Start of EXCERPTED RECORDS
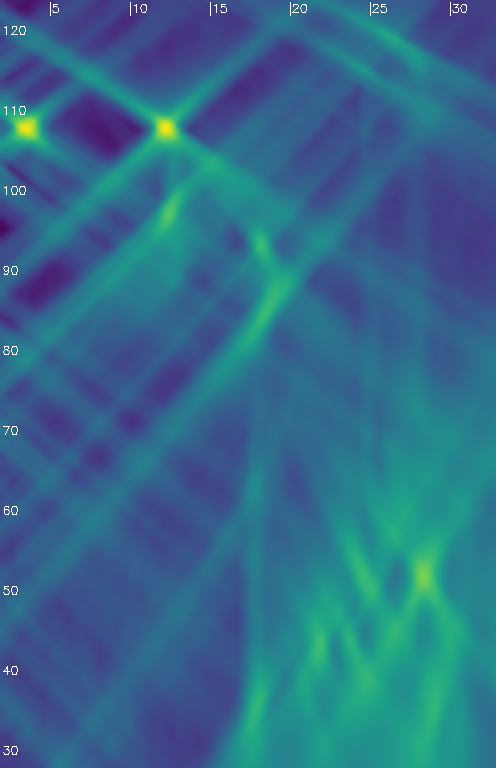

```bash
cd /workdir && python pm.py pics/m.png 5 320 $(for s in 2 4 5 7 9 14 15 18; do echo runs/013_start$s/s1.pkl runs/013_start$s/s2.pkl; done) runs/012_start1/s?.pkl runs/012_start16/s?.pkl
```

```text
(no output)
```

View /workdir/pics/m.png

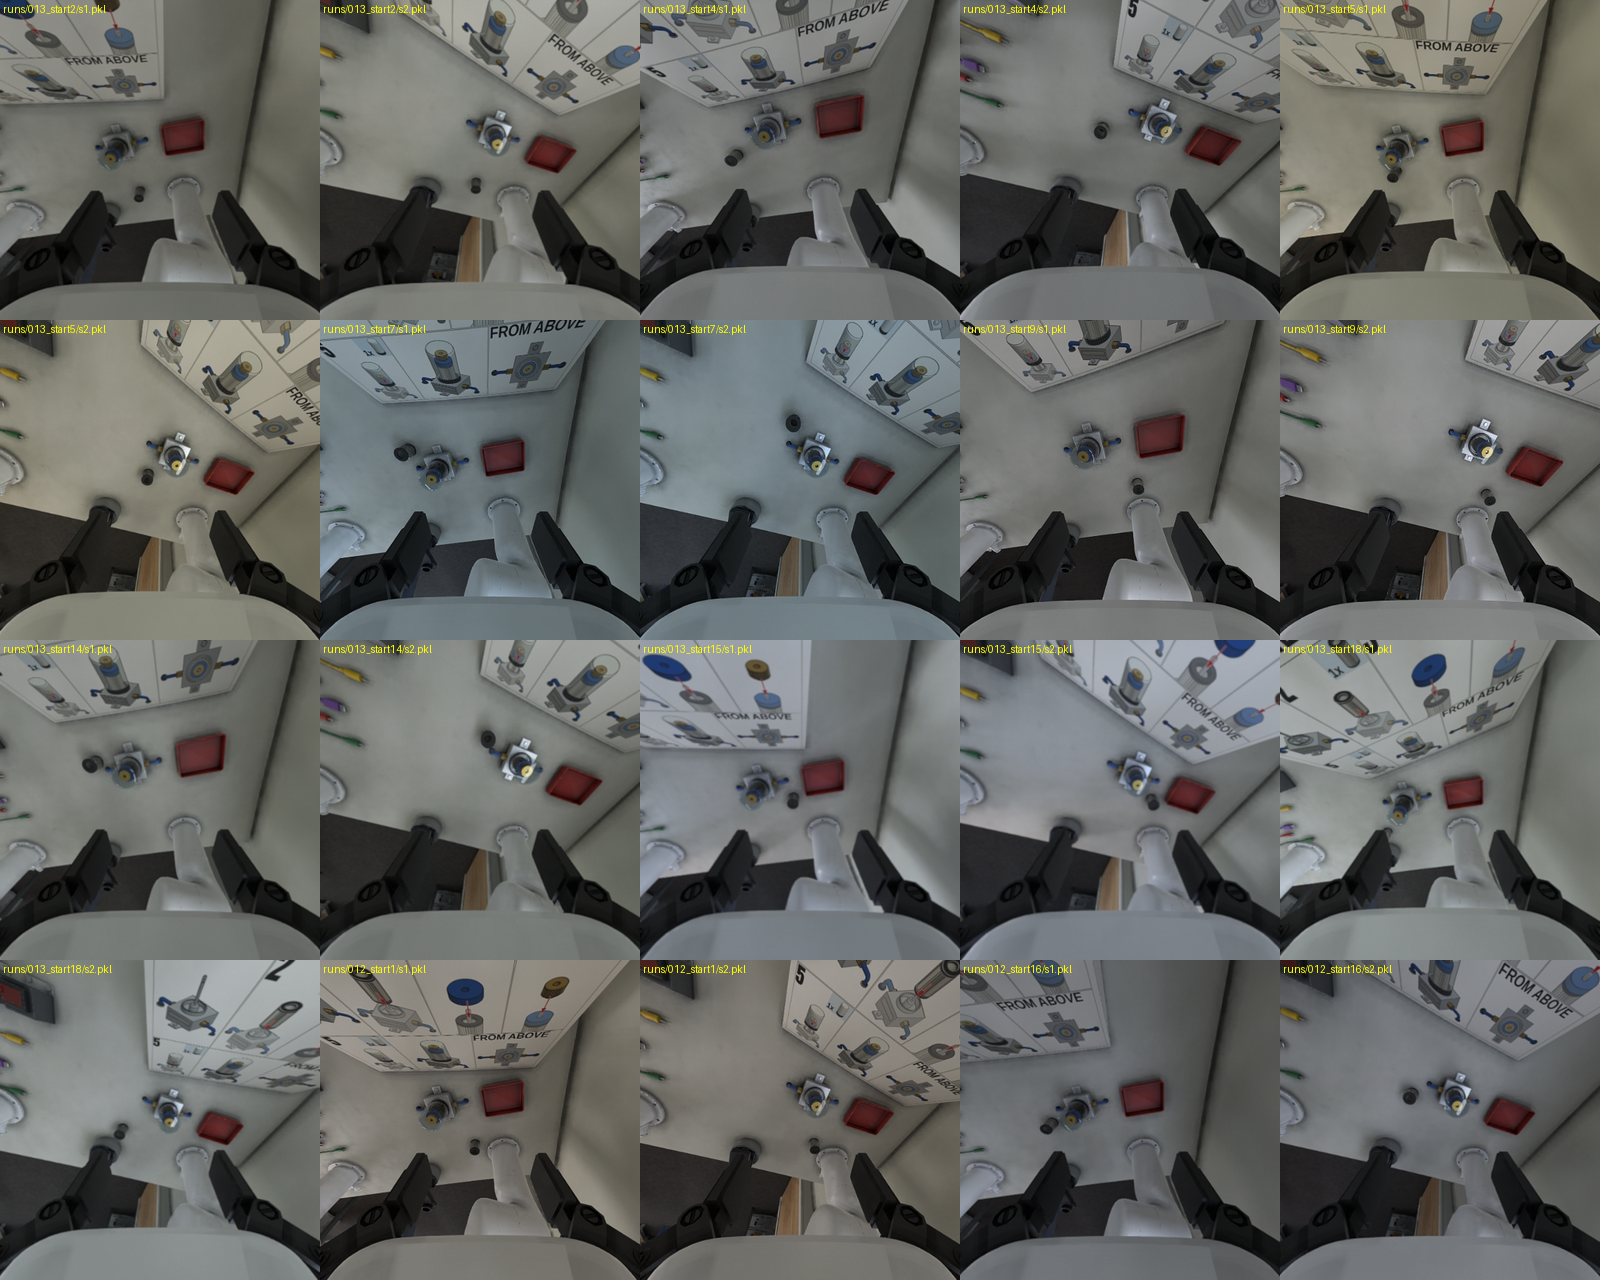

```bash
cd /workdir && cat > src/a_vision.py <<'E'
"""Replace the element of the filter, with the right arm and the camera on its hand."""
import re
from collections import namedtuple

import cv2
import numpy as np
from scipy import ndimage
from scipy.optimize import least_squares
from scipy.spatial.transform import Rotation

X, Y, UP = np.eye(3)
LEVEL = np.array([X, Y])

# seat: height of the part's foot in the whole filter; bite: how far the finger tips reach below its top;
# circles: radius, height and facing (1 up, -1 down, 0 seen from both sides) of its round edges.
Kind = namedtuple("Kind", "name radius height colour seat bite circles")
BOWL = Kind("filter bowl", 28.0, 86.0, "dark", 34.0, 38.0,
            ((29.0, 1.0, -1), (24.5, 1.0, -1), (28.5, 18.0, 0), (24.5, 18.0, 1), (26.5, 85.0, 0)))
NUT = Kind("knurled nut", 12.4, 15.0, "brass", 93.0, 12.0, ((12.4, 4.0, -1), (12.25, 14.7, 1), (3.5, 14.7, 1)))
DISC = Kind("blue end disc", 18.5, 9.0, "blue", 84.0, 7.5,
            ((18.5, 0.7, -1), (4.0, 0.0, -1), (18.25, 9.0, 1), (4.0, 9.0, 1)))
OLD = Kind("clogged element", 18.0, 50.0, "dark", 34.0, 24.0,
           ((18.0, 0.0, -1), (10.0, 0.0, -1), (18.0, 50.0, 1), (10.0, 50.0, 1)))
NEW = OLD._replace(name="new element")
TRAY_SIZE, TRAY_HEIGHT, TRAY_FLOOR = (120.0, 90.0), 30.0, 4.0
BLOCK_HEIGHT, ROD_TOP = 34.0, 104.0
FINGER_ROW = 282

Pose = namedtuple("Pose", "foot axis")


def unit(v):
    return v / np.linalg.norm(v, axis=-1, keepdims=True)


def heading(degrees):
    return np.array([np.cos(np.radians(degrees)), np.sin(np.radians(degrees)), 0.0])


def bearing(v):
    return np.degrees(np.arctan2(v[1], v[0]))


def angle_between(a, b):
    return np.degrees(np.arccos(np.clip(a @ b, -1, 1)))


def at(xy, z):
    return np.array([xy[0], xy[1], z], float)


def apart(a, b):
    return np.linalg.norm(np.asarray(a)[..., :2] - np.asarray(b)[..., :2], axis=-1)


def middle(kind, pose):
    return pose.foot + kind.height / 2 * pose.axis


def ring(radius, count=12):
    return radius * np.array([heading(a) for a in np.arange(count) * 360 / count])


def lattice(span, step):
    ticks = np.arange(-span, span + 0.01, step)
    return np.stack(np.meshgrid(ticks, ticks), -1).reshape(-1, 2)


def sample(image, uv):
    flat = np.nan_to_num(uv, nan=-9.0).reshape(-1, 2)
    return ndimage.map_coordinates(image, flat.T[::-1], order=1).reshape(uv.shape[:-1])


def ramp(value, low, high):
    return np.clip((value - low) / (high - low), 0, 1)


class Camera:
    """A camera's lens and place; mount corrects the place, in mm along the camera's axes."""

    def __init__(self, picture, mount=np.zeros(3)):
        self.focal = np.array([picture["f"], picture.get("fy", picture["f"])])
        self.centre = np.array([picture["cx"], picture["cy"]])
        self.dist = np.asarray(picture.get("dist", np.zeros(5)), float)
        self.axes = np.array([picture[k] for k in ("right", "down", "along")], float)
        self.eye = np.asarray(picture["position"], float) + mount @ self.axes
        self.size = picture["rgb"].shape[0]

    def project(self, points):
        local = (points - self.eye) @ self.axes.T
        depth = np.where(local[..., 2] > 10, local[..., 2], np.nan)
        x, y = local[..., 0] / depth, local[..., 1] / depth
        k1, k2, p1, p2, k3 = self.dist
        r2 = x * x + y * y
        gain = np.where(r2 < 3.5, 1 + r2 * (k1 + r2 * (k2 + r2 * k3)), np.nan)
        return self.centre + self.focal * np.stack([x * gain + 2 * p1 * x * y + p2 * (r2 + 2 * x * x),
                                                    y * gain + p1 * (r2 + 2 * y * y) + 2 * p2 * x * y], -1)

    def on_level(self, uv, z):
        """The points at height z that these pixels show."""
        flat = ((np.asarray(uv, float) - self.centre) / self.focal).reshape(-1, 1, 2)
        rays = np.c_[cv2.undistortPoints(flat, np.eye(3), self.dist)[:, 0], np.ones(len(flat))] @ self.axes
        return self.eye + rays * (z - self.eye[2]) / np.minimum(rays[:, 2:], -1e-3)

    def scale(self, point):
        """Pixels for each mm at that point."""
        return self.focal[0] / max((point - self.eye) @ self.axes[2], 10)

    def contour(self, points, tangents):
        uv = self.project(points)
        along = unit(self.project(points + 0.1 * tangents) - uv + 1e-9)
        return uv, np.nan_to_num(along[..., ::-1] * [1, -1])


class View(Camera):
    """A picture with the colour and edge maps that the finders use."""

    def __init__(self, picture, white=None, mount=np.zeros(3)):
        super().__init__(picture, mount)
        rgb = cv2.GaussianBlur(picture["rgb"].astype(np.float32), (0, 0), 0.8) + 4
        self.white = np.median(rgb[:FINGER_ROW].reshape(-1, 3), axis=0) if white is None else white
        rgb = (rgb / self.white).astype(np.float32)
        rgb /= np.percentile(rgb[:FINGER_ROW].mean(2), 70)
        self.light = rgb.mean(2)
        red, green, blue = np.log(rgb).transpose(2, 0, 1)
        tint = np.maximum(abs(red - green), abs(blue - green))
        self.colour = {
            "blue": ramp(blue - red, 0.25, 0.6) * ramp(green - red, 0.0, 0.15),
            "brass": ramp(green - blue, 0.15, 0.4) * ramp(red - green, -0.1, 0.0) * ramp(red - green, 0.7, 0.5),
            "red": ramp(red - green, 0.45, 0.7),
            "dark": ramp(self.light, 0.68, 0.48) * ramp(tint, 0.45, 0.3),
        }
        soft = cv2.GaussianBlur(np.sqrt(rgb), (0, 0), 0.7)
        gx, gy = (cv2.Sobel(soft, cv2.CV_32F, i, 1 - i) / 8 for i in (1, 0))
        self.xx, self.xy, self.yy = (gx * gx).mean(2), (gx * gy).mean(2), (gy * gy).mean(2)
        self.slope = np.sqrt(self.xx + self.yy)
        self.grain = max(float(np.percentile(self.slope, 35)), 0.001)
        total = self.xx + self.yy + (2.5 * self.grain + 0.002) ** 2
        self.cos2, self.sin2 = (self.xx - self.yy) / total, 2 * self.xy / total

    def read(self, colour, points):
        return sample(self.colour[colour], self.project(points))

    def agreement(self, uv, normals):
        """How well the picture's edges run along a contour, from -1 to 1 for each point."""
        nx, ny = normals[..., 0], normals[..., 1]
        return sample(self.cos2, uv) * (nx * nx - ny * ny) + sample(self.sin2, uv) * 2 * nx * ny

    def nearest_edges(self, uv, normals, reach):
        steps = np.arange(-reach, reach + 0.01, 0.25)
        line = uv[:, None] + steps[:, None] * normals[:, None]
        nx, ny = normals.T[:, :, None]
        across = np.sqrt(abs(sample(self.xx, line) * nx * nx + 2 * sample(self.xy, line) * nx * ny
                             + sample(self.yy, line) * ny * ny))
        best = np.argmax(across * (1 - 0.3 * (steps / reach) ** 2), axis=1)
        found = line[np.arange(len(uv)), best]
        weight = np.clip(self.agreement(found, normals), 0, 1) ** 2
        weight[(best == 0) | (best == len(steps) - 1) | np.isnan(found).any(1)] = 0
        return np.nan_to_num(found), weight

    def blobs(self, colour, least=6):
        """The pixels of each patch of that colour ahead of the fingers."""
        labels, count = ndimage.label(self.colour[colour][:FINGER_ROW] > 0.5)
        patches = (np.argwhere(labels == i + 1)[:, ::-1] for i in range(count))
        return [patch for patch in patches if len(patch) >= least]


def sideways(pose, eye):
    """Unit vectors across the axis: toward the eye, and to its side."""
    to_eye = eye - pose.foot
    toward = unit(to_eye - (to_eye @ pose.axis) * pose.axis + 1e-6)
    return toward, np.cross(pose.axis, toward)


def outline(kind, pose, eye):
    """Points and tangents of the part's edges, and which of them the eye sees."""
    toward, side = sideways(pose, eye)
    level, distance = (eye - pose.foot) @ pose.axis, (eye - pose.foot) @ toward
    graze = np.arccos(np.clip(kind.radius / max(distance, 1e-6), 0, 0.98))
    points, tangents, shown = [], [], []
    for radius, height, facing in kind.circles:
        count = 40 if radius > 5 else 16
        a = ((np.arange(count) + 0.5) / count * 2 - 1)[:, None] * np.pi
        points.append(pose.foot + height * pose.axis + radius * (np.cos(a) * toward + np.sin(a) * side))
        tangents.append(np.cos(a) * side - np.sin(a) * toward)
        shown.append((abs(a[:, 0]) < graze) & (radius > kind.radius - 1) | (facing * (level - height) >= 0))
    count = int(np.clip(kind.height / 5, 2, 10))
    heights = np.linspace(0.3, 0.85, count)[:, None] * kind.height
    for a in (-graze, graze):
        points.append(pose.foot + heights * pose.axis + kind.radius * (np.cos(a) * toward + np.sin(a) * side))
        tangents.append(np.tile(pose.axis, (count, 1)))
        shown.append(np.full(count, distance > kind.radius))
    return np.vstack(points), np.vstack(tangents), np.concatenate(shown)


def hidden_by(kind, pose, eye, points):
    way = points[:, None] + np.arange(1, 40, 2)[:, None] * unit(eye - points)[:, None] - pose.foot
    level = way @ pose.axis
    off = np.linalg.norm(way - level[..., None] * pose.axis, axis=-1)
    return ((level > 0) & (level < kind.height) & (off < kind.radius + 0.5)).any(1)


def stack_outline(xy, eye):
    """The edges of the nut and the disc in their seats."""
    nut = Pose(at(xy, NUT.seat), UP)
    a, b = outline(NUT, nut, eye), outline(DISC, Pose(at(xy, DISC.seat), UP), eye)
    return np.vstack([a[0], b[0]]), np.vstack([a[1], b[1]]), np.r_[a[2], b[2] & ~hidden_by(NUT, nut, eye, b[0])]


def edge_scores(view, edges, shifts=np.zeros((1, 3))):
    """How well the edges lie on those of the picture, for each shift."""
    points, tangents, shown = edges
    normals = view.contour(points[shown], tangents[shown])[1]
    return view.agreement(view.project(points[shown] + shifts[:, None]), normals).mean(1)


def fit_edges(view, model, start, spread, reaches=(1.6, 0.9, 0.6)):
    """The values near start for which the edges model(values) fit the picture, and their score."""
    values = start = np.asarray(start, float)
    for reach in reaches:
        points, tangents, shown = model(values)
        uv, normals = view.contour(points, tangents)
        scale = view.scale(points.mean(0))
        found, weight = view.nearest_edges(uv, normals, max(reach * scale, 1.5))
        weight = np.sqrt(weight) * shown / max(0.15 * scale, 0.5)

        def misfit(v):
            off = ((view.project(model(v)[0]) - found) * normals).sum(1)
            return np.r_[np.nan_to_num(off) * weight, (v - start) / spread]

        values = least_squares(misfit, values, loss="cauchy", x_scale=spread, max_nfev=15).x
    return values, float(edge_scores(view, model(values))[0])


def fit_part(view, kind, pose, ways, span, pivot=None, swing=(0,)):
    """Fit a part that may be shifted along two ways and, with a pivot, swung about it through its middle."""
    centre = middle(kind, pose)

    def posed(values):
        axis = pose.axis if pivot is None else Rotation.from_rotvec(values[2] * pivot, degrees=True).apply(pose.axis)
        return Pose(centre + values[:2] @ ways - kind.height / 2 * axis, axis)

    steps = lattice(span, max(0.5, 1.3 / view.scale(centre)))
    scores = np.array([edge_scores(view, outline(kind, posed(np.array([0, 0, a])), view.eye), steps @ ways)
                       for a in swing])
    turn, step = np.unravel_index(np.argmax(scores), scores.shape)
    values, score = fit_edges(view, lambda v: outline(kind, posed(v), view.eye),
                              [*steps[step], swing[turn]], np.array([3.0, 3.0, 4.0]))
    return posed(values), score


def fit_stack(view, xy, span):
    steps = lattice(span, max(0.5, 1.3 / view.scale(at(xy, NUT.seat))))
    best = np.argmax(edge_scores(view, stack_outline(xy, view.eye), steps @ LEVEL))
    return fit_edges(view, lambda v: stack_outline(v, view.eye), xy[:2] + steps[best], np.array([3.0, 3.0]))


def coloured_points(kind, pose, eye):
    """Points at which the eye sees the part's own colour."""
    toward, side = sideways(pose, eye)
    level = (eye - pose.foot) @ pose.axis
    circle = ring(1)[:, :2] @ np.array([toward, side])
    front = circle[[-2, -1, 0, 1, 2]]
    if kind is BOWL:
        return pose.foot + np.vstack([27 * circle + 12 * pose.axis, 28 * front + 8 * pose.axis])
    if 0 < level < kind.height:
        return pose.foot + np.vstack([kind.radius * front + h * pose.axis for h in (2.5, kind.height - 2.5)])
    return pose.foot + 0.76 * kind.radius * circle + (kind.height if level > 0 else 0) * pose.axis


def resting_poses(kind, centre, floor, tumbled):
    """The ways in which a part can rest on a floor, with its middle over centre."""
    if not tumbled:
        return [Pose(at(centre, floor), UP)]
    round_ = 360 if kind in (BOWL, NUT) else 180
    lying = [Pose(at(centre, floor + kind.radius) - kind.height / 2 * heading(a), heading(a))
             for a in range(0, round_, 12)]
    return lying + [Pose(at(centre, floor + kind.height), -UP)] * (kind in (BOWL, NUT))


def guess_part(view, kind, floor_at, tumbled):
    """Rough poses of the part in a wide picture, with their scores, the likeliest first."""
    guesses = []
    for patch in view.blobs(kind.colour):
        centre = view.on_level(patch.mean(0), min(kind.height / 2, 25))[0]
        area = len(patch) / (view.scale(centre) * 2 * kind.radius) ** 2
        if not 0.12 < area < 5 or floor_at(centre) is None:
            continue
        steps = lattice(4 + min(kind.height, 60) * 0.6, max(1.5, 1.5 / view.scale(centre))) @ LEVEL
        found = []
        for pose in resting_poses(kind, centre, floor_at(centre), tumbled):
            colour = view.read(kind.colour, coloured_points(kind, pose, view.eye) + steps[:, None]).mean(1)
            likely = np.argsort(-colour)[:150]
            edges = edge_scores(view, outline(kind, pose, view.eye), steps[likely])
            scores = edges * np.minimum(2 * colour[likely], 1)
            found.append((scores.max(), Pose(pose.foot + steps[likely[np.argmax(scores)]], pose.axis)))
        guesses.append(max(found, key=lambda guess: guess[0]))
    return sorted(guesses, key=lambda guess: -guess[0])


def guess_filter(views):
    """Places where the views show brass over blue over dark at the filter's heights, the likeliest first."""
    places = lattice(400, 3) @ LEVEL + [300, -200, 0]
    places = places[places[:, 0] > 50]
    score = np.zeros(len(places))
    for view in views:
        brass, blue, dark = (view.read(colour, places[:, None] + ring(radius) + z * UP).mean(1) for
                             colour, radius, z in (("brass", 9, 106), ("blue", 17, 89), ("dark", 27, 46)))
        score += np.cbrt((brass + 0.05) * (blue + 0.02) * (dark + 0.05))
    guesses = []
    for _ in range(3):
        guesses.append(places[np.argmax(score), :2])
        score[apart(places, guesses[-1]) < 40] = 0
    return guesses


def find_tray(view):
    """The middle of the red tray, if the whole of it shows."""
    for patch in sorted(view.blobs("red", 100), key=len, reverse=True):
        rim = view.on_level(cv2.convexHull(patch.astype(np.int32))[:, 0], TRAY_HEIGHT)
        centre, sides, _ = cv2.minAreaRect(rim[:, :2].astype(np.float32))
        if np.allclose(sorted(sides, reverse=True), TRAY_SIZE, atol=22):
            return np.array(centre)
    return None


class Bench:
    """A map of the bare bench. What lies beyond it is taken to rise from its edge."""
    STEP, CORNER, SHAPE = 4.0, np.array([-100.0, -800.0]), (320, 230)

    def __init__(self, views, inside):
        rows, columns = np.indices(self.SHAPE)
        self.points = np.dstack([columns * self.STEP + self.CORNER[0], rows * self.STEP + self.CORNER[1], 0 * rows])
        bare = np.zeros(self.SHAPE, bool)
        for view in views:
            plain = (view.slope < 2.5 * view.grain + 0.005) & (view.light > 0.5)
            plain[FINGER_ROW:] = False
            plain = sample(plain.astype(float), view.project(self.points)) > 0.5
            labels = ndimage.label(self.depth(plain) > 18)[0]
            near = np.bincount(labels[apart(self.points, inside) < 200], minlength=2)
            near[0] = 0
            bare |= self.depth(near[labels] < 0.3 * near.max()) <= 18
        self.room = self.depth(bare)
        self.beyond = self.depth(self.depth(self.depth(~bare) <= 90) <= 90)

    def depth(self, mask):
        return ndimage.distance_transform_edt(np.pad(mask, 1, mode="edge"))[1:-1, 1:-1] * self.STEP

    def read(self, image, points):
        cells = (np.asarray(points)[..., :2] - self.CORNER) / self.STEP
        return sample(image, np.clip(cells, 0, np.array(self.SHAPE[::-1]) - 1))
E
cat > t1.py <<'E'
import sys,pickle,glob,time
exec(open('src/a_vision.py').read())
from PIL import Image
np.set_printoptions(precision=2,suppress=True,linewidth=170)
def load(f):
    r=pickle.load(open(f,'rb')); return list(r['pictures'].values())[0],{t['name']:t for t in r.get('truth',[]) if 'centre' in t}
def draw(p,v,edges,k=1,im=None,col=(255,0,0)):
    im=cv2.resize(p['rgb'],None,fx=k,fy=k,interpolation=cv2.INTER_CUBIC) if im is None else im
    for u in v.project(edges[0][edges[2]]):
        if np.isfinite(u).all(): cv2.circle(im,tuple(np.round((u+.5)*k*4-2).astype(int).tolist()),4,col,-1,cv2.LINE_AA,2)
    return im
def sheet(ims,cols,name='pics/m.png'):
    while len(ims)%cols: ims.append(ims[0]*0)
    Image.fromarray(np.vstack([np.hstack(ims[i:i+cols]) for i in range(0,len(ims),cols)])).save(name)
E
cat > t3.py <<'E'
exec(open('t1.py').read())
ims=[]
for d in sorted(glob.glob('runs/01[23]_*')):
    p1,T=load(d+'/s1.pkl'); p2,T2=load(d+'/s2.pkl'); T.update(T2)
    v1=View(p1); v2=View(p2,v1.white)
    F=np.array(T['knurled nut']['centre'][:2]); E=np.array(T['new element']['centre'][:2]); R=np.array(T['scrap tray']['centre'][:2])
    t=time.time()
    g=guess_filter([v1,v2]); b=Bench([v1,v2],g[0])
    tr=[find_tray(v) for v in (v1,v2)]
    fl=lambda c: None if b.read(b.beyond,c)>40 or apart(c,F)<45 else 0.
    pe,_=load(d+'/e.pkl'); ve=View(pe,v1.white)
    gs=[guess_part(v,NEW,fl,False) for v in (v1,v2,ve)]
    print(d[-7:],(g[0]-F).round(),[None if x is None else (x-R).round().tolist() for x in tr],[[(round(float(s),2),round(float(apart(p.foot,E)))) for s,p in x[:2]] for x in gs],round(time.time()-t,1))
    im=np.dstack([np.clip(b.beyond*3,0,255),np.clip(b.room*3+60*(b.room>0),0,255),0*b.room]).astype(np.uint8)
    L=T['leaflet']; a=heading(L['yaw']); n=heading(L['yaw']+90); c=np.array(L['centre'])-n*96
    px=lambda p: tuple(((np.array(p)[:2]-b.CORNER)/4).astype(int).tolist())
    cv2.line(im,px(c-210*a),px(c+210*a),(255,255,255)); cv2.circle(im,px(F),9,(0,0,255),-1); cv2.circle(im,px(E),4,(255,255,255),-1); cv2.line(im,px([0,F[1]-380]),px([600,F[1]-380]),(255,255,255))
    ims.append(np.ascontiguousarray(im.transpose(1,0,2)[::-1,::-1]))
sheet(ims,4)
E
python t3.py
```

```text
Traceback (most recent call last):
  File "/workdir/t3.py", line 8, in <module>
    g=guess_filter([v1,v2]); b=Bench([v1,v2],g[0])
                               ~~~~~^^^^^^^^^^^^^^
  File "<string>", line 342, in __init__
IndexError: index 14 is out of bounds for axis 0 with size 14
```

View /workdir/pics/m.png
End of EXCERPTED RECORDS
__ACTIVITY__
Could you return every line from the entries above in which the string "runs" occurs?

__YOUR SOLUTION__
cd /workdir && python pm.py pics/m.png 5 320 $(for s in 2 4 5 7 9 14 15 18; do echo runs/013_start$s/s1.pkl runs/013_start$s/s2.pkl; done) runs/012_start1/s?.pkl runs/012_start16/s?.pkl
for d in sorted(glob.glob('runs/01[23]_*')):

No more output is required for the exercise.